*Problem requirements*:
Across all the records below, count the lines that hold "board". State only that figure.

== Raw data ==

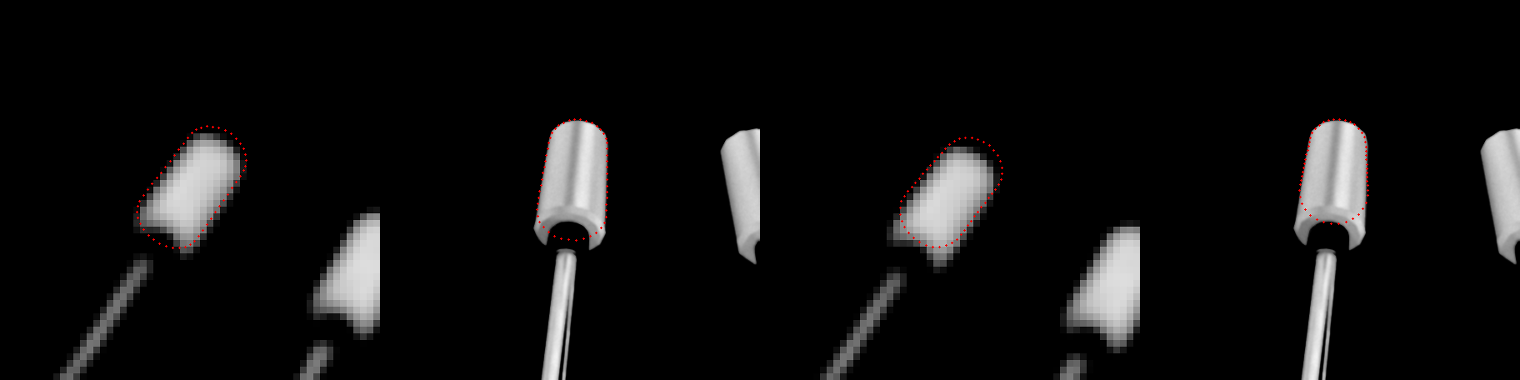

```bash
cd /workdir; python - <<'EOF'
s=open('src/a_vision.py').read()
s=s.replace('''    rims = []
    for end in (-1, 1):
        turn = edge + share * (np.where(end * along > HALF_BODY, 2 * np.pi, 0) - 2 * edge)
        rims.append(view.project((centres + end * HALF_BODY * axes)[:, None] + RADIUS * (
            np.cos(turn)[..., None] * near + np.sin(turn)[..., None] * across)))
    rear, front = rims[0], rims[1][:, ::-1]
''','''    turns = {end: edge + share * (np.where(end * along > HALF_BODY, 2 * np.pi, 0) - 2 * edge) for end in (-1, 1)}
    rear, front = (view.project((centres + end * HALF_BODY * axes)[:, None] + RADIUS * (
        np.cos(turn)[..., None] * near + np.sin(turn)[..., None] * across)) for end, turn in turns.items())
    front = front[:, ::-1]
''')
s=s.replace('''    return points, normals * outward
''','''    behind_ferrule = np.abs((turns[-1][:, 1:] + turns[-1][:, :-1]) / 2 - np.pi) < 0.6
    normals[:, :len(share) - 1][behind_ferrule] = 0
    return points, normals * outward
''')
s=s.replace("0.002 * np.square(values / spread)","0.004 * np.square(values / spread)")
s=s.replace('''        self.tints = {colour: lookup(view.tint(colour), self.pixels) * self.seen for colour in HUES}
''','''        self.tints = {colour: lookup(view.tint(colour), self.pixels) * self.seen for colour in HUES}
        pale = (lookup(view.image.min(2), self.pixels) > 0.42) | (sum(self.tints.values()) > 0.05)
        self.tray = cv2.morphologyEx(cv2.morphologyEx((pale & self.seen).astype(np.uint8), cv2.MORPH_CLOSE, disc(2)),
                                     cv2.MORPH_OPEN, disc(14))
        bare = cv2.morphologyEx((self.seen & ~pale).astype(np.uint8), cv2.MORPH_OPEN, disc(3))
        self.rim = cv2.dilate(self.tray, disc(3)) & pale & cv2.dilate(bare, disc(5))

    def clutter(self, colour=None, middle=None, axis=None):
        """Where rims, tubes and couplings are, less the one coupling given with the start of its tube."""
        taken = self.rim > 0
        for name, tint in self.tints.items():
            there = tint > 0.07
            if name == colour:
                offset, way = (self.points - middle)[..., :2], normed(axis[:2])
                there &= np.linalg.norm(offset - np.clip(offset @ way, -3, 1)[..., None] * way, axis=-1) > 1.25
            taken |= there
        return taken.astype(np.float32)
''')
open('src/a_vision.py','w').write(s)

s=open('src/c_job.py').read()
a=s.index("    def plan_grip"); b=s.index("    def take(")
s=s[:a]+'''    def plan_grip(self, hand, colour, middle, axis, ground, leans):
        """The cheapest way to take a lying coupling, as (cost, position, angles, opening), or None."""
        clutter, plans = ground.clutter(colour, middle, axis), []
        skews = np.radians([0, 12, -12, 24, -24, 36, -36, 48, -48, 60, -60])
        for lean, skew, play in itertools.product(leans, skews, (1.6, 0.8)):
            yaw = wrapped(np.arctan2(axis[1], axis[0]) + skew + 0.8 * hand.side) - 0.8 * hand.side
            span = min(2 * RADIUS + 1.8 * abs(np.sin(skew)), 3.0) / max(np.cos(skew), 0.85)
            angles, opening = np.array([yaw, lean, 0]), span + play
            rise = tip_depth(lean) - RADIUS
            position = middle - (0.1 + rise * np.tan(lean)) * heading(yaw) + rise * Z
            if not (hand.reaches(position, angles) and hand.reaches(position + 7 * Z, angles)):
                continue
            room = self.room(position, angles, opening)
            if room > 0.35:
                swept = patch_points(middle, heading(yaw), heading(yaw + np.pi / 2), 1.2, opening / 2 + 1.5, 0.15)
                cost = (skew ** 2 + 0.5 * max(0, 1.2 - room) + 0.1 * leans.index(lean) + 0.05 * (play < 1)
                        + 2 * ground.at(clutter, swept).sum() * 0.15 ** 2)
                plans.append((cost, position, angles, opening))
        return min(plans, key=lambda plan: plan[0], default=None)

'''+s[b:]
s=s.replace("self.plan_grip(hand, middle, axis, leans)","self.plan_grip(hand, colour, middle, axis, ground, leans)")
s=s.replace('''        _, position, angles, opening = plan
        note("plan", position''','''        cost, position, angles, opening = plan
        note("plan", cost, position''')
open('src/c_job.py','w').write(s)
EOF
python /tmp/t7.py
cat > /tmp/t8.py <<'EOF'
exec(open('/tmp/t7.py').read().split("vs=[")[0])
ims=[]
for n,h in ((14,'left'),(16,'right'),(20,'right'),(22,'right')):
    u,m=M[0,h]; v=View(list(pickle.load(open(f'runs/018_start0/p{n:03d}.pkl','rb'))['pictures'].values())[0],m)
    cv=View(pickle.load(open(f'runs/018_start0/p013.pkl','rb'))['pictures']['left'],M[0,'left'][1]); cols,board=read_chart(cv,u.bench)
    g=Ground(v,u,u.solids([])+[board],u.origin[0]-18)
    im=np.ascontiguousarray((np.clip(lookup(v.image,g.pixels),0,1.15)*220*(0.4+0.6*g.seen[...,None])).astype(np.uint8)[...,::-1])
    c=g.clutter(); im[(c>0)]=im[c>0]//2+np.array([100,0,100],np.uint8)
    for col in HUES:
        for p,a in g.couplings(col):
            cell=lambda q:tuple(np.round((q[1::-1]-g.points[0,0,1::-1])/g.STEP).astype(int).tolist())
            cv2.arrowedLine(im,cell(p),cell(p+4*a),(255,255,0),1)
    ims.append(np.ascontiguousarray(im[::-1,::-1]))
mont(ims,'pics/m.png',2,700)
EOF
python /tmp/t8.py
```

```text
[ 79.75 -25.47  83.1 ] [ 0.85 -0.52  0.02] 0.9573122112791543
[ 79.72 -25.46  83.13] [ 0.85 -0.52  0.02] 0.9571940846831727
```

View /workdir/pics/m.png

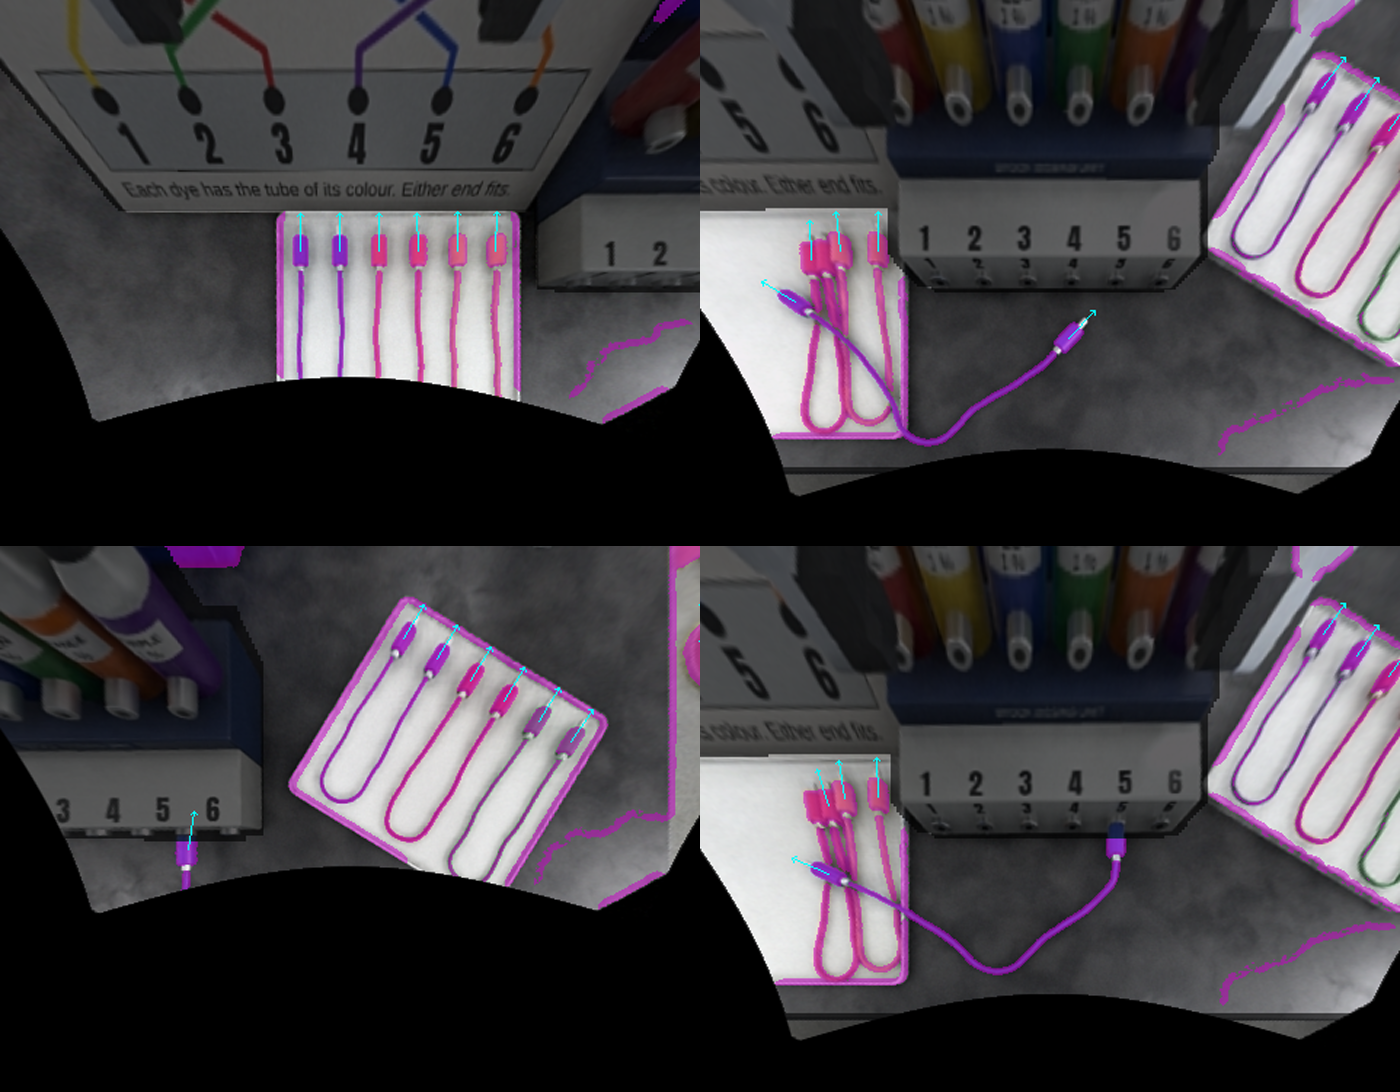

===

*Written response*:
2